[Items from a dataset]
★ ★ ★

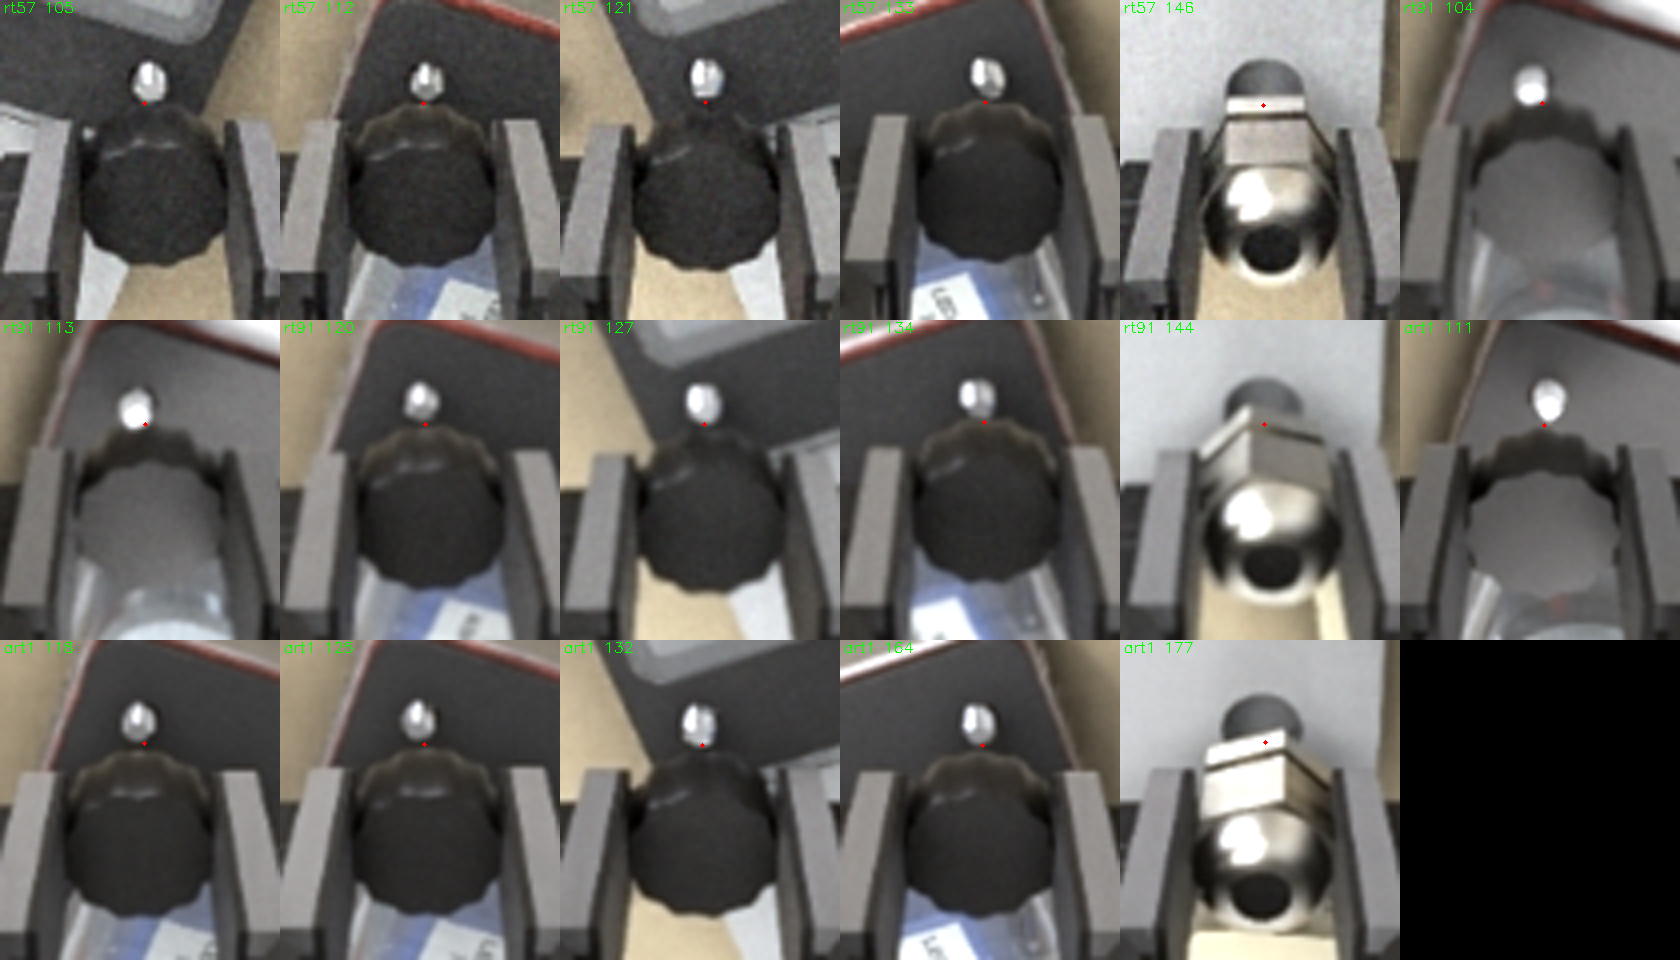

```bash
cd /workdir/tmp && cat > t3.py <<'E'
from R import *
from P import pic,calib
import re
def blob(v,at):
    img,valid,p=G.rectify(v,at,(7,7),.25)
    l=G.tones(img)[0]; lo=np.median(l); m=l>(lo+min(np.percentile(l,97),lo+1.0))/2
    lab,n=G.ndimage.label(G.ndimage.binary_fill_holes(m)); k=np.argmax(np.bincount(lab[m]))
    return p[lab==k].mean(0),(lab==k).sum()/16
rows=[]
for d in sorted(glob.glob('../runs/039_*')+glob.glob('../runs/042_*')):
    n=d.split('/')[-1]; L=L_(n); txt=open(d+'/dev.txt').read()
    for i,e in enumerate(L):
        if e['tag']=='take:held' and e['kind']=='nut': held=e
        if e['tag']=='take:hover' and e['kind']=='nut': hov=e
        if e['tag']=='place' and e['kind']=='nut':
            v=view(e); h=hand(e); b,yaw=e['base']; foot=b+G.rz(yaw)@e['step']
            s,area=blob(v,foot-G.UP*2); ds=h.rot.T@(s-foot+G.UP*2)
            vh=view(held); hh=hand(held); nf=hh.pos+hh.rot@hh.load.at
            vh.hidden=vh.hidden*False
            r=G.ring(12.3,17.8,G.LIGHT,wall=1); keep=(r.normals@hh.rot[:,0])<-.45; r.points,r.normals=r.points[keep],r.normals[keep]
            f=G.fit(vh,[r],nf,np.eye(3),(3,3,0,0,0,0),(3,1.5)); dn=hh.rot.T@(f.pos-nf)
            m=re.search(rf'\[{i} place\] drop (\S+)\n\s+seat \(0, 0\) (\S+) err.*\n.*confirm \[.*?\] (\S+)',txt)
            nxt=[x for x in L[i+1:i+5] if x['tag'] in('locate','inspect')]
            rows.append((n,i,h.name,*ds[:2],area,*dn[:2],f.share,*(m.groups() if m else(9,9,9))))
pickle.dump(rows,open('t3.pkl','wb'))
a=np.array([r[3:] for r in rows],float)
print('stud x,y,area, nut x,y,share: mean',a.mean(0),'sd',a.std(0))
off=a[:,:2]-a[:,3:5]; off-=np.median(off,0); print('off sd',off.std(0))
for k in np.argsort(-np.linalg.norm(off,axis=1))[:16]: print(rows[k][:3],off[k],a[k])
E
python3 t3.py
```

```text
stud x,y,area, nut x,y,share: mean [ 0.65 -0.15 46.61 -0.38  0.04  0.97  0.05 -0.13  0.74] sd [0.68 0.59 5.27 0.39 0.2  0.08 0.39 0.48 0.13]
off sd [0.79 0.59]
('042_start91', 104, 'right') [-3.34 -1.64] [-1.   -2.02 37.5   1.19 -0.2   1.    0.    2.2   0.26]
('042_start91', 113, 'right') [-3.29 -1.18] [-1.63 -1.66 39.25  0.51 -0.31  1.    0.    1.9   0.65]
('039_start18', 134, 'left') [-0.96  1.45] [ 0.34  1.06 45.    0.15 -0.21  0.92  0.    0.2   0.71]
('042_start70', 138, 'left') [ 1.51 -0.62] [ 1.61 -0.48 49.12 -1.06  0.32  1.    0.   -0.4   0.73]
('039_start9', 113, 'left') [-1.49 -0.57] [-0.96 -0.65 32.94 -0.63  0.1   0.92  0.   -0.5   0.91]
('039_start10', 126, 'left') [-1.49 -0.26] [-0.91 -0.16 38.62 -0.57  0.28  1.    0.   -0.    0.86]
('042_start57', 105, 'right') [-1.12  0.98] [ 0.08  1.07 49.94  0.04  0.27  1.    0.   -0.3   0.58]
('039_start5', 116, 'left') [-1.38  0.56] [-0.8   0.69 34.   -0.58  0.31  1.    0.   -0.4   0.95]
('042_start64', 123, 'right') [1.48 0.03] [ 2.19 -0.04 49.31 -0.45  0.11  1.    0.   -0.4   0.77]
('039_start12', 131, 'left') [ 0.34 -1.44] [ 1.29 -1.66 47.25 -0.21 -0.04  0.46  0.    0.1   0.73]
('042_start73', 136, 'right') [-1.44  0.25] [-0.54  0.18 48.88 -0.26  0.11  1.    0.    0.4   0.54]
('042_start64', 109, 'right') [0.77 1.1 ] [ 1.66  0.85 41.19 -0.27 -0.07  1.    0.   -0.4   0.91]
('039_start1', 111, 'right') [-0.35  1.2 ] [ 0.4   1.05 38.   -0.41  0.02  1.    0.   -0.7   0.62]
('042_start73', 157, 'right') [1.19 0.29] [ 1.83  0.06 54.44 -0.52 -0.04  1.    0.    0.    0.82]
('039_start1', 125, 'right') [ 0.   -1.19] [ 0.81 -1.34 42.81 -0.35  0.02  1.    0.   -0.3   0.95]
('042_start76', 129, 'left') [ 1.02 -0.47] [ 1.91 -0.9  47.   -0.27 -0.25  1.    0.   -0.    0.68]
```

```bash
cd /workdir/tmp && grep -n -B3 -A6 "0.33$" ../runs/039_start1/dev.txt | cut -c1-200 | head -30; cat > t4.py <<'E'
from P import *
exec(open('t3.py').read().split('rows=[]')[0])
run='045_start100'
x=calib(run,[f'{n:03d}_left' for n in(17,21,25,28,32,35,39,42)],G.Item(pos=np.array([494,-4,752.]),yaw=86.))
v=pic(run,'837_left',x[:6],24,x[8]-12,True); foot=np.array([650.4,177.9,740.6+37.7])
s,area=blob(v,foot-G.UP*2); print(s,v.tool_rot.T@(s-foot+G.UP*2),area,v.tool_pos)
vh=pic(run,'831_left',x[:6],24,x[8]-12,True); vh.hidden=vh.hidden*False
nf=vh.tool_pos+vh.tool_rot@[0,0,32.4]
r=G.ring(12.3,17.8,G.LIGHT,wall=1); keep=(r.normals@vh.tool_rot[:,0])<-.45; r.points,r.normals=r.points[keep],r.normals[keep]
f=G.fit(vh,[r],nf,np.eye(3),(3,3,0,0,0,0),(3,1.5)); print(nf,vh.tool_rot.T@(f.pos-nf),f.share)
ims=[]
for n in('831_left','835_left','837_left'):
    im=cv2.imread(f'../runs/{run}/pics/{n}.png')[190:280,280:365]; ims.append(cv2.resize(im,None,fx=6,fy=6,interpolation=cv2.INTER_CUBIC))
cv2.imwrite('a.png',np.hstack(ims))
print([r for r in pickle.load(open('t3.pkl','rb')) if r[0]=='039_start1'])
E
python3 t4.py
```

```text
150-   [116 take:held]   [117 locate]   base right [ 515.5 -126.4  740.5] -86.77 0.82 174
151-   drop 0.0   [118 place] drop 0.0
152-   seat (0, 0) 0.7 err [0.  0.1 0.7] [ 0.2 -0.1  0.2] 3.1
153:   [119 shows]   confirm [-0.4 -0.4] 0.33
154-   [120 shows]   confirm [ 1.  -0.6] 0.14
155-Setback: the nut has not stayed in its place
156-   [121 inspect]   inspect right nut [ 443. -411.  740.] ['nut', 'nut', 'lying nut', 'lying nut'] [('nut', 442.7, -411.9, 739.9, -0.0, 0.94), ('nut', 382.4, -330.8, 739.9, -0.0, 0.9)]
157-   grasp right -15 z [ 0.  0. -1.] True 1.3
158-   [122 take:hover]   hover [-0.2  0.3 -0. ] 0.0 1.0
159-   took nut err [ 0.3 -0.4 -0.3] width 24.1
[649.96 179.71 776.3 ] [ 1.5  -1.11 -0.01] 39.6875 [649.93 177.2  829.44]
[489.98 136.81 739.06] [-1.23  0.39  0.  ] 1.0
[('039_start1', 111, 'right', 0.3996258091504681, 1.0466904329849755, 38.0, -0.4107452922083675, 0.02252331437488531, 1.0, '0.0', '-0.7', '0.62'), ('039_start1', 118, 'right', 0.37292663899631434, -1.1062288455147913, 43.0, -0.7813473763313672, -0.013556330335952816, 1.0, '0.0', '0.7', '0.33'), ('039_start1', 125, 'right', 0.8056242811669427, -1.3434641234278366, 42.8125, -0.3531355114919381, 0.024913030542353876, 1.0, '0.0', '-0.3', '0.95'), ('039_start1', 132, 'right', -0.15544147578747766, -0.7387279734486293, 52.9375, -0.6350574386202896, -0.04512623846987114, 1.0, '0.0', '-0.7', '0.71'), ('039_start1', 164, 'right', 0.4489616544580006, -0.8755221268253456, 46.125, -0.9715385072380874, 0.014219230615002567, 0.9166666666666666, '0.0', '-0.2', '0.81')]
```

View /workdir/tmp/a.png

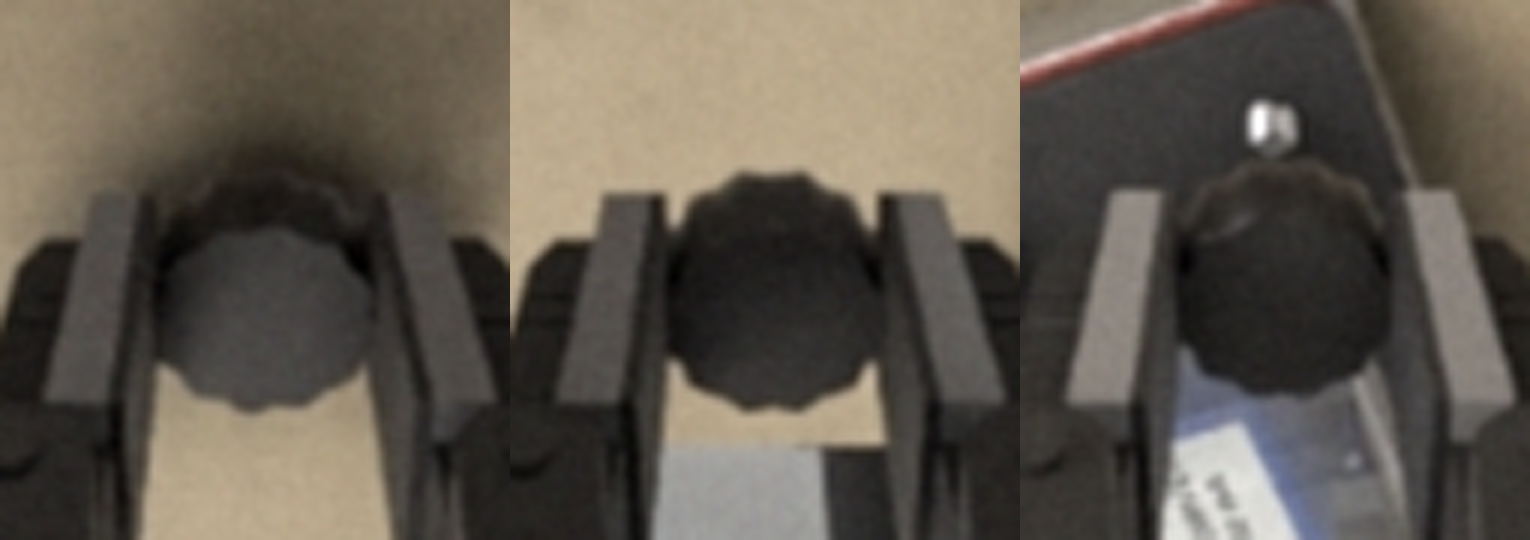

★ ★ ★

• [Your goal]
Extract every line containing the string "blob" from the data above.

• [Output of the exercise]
def blob(v,at):
            s,area=blob(v,foot-G.UP*2); ds=h.rot.T@(s-foot+G.UP*2)
s,area=blob(v,foot-G.UP*2); print(s,v.tool_rot.T@(s-foot+G.UP*2),area,v.tool_pos)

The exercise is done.